I took this photo when I was fifteen, 1983, as part of my final-year art folio in high school. The project was to be a comment on the pressures of society – something I felt needed to be expressed as a young struggling creative teen, who was largely bullied for being, well, not particularly mainstream or conforming. I had asked my mother to model – also known to be a person who never backed down from what she saw as her truth, and who, at that time, had just gone through a mini breakdown of sorts. As the session unfolded I put Mum through everything I could throw at her, trying to coerce deep emotions from within. I made her scream at a mirror, cry into tissues, and pretend she was a ghost by painting a mask on her face and then attempting to rip it off. By the end of the session, we were both exhausted, but I knew then that she would always have my back in helping me succeed in my creative adventures.
Fast forward to present day. Last week I was unpacking a box from my school days when I happened upon a stack of negatives I’d developed myself for that Year 12 art folio. Too scared to send them to a developer, and no longer having access to a darkroom, I placed the slide-film negs on a makeshift lightbox (opaque perspex over a lamp) and began sifting through them until I found a few images which piqued my interest. Using my DSLR I took photos of the negs then edited them in Lightroom. While the aim was to remain true to the original shots, the colours and white balance were almost unsalvageable, so I converted them into black and white. Of course, the quality is not the same as if they’d been printed, but maybe that just adds to the original idea of the project – that all things are affected. Looking through the entire series again, this image spoke to me the loudest because it was a genuine unguarded moment. The teacher at the time chose an image of Mum screaming, to print off for the final project. It was not one of Mum’s prettiest moments. But this image is, because despite the mask I’d painted on her, despite everything she’d been through, her soulful, soft side shone through. And that kind of beauty is palpable.
What do you think are the TWO most impactful features that make your image a good photograph? Don’t be shy!
Perhaps one of the image’s stronger points is its storytelling because it’s voyeuristic in nature. Do we have permission to see this fleeting moment of emotion and honesty? She’s not engaging the viewer at all, is not concerned that someone is prying into her world, and is lost in someplace else. Why? I want to know what she’s feeling.

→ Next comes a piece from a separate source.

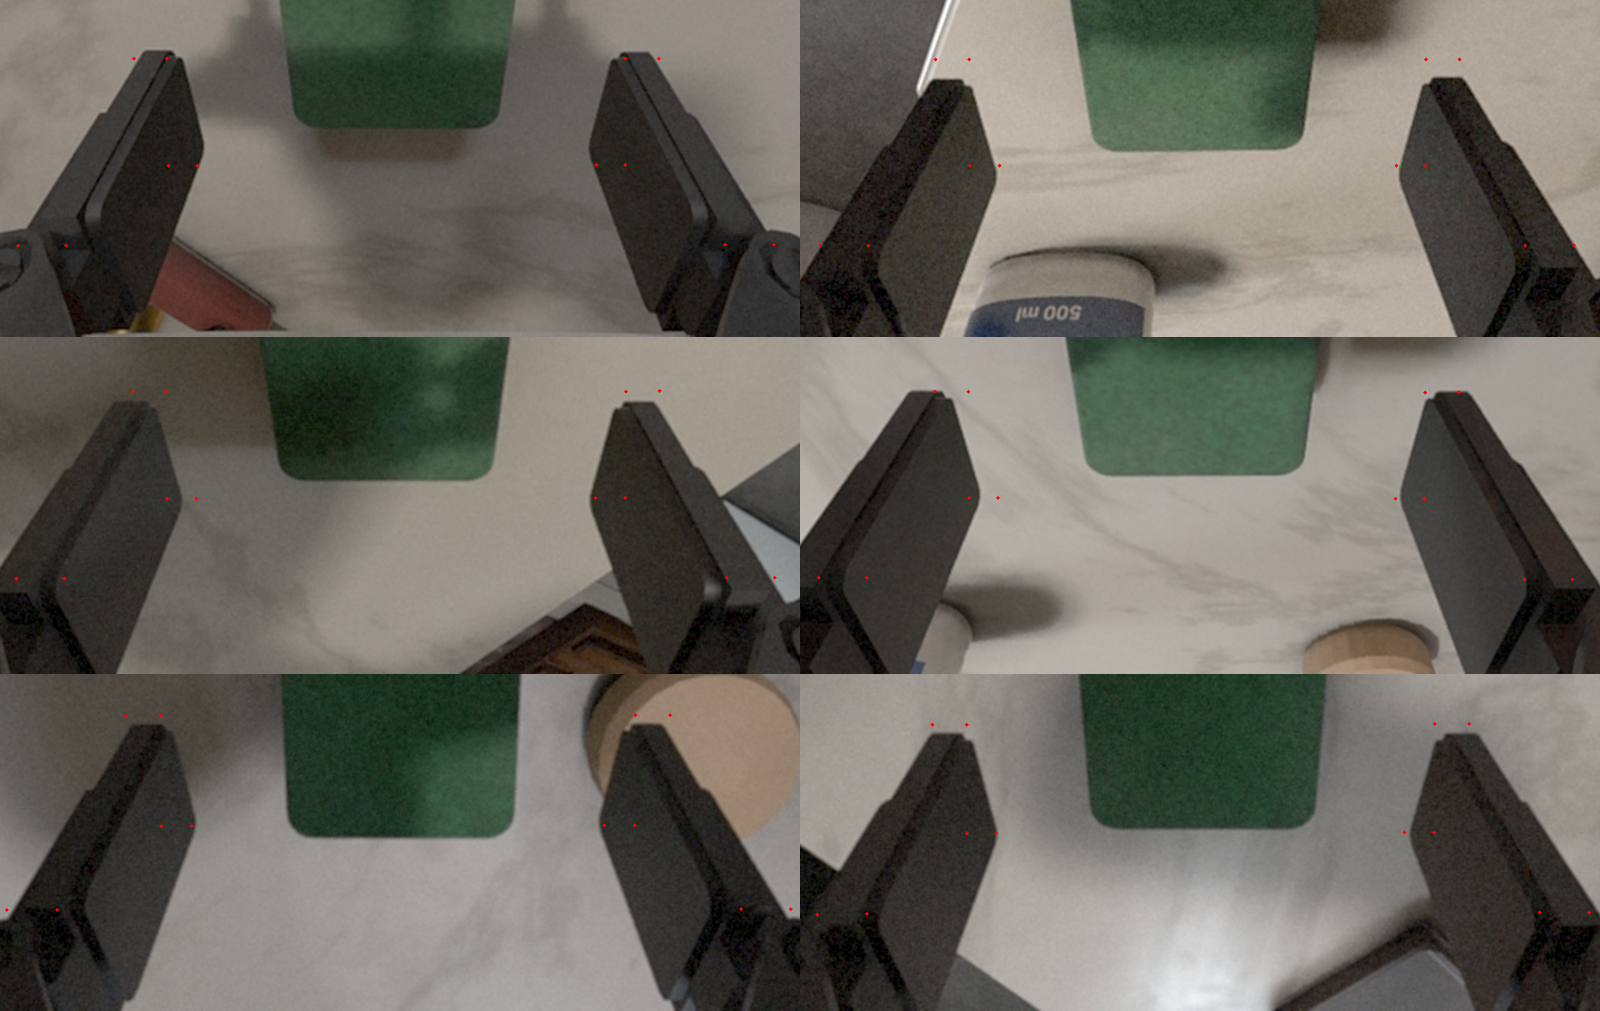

I also like the actual treatment and softness of the reproduction. The dreamlike quality mimics the “lost in thought” emotion of the subject, steering the viewer to fall gently with her, into her thoughts. The image floats, just like the thoughts floating across her mind.
If you would be able to make this photo once again, what would be the ONE thing you would like to do better or different?
As a 15 year old, I don’t think I could’ve taken this image any better or differently. As an adult with another 40 years experience, of course there are things I may have done differently like lighting, and developing it in black and white in the first place. However, a candid moment is just that. How can that be recreated? I’m just so grateful I reconnected with the image again.
Kay Gibbons-Buckwell shared this photograph in the FRAMES Facebook Group.
Kay Gibbons-Buckwell, Geelong, Australia
Equipment and settings
The original camera was borrowed from the school so I can’t remember what brand it was, only that it was an SLR. I developed the original colour Kodak slide-film negs myself using a drum in a darkroom. This reproduction was made with a lightbox type set-up and a Nikon D5600 with a 50mm prime lens. Edited in Lightroom.